Abstract

Experimental results from the National Spherical Torus Experiment (NSTX), a medium-size spherical tokamak with a compact divertor, and DIII-D, a large conventional aspect ratio tokamak, demonstrate that the snowflake (SF) divertor configuration may provide a promising solution for mitigating divertor heat loads and target plate erosion compatible with core H-mode confinement in the future fusion devices, where the standard radiative divertor solution may be inadequate. In NSTX, where the initial high-power SF experiment was performed, the SF divertor was compatible with H-mode confinement, and led to the destabilization of large Edge Localized Modes (ELMs). However, a stable partial detachment of the outer strike point was also achieved where inter-ELM peak heat flux was reduced by factors 3–5, and peak ELM heat flux was reduced by up to 80% (see standard divertor).
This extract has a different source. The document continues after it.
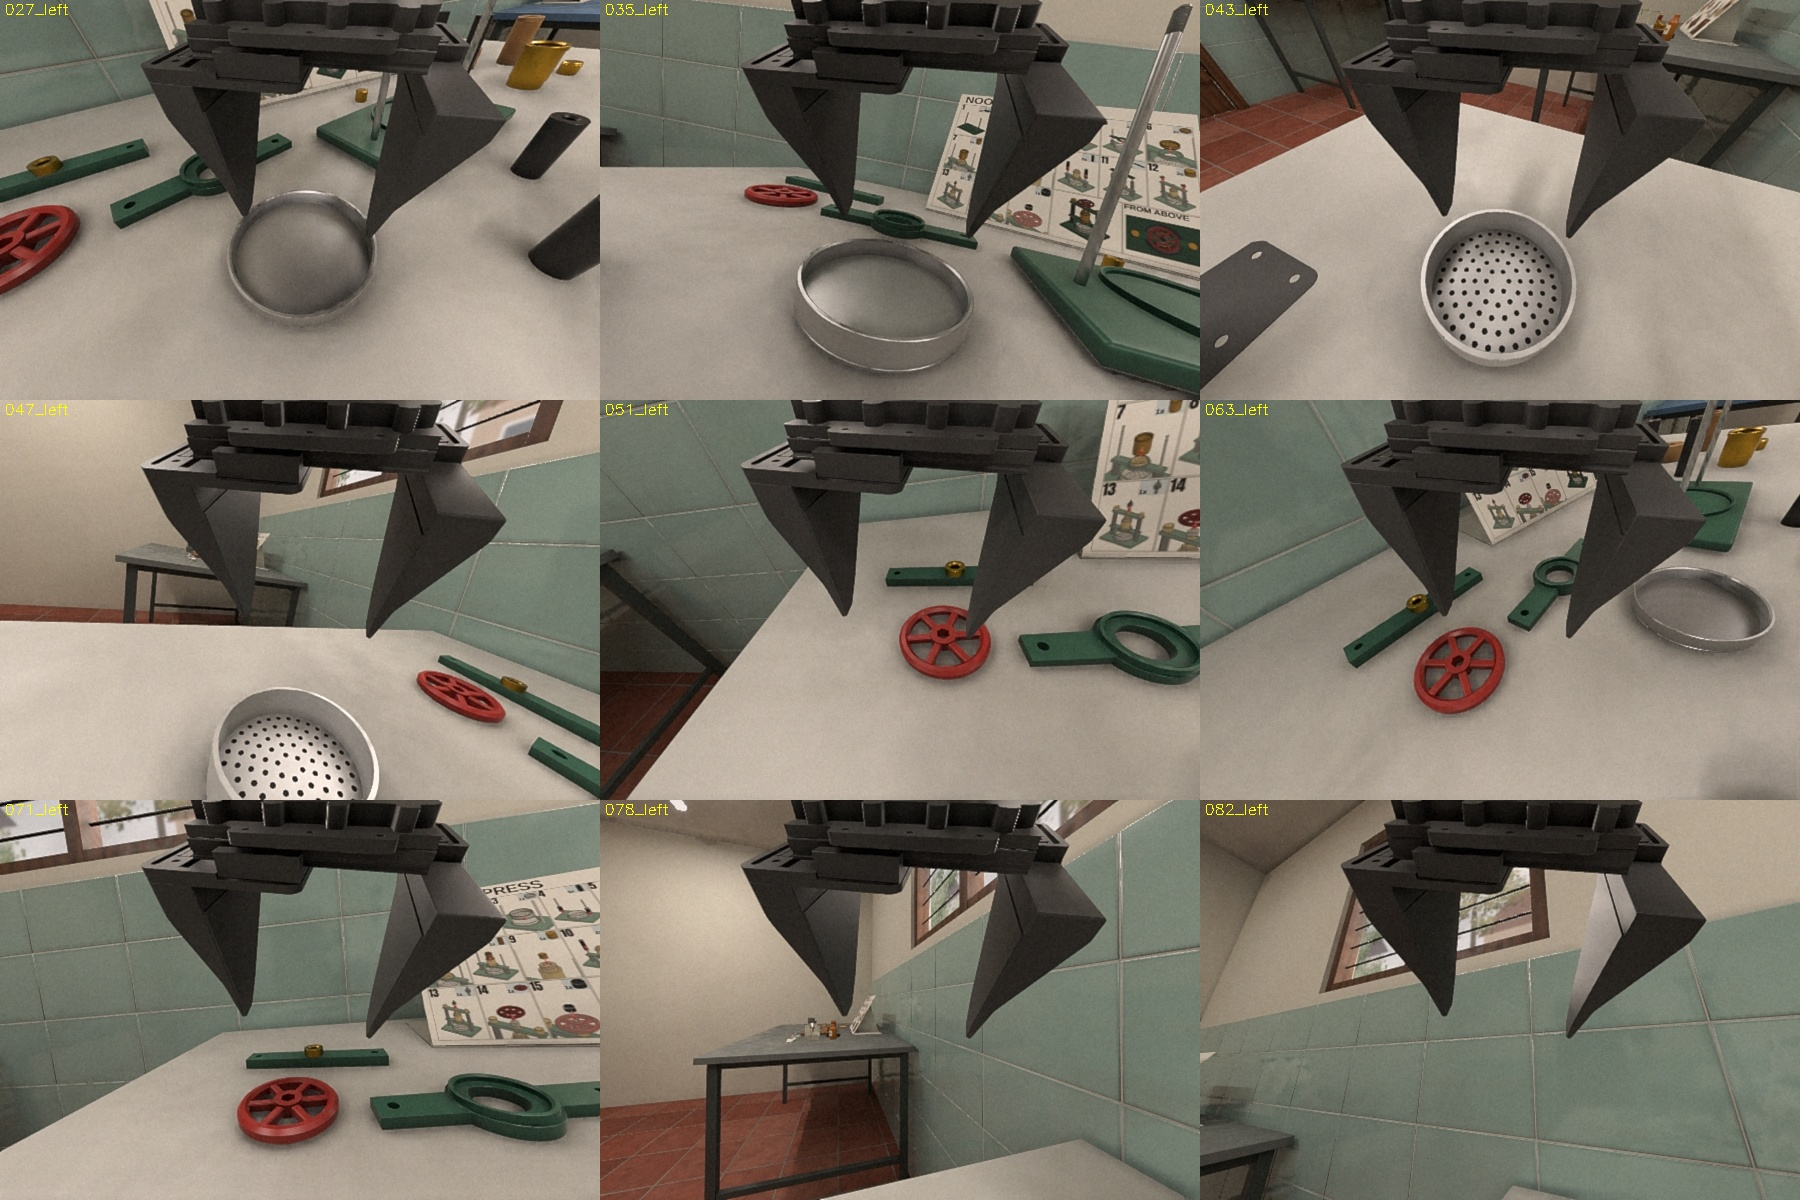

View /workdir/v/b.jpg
The DIII-D studies show the SF divertor enables significant power spreading in attached and radiative divertor conditions. Results include: compatibility with the core and pedestal, peak inter-ELM divertor heat flux reduction due to geometry at lower $n_{e}$ , and ELM energy and divertor peak heat flux reduction, especially prominent in radiative $D_{2}$ -seeded SF divertor, and nearly complete power detachment and broader radiated power distribution in the radiative $D_{2}$ -seeded SF divertor at $P_{\text {SOL}}=3-4$ MW. A variety of SF configurations can be supported by the divertor coil set in NSTX Upgrade. Edge transport modeling with the multifluid edge transport code UEDGE shows that the radiative SF divertor can successfully reduce peak divertor heat flux for the projected $P_{\text {SOL}} \simeq 9$ MW case. The radiative SF divertor with carbon impurity provides a wider $n_{e}$ operating window, 50% less argon is needed in the impurity-seeded SF configuration to achieve similar $q_{\text {peak}}$ reduction factors (see standard divertor).